Чем эта терпимость могла обернуться для иного руса, даже могучего вождя, говорит пример отца нашего героя и его посмертной судьбы. Но об этом – в следующей главе.
Князь уже начал! Убийство в Древлянской земле
– Что ты расскажешь?
– Все, что я знаю.
– Сколько их было?
– Около тыщи.
– Где твои тропы?
– Верно, за краем.
– Где твои люди?
– Там, где не сыщешь.
– Что с ними стало?
– Были другими.
– Что ты увидел?
– Пепел на плахе.
– С кем ты остался?
– С ветром, княгиня.
– Как ты вернулся?
– В белой рубахе.
1. Клевета
Каютъ князя Игоря…
У колыбели нашего героя развертывается воистину детективный сюжет, достойный пера Честертона и гения его патера Брауна.
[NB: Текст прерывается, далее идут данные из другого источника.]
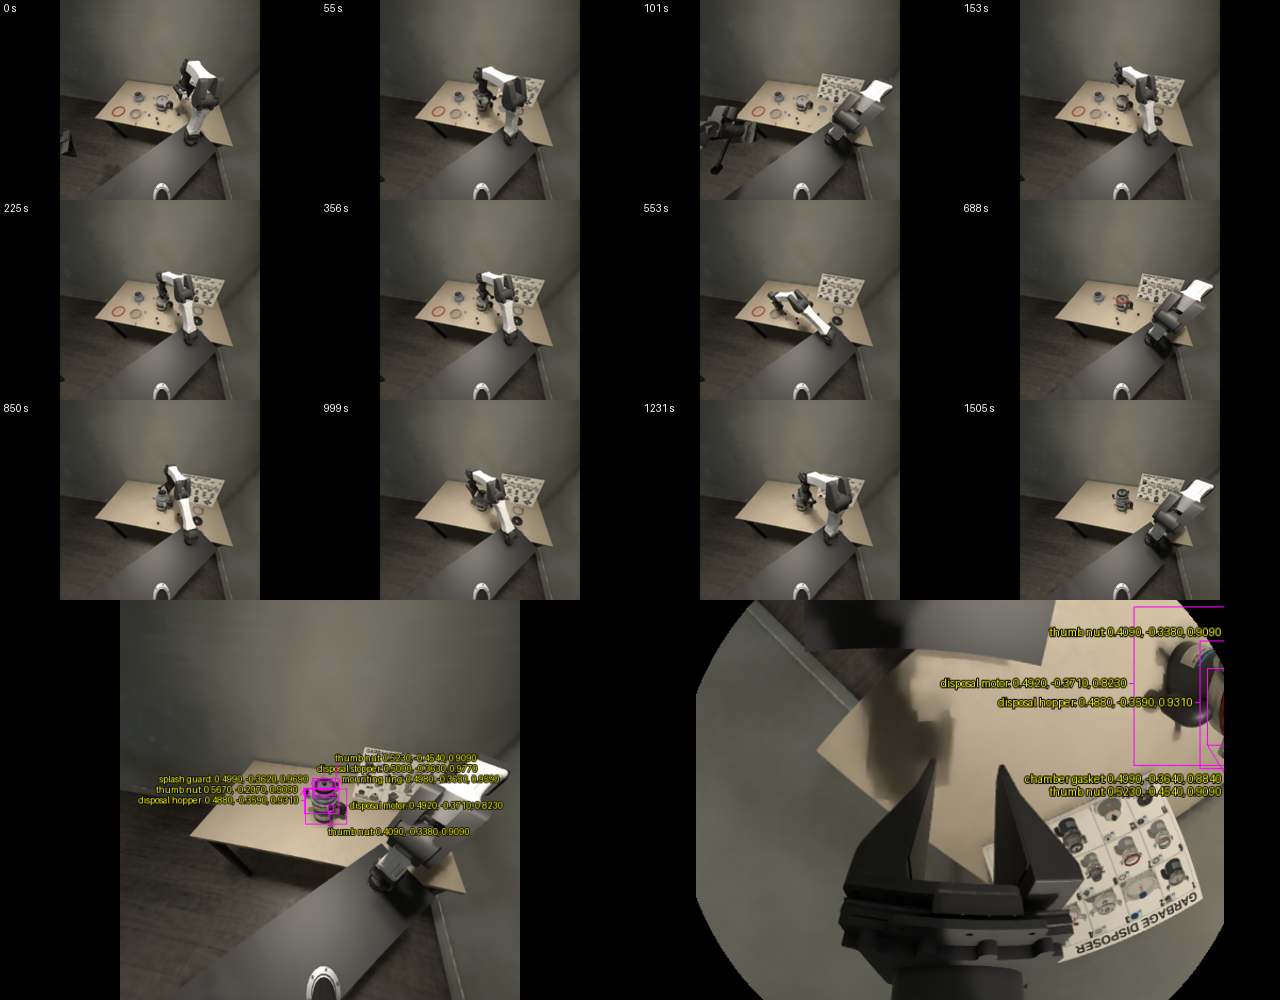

Тень недоброй тайны лежит на обстоятельствах смерти его отца. Тень, расползшаяся на всю жизнь отца, поглотившая славу его побед и мощь созданной и управлявшейся им державы.
Уподобимся же почтенному патеру Брауну в рассказе «Сломанная шпага». Начнем с того, что известно всем. Начнем с неправды.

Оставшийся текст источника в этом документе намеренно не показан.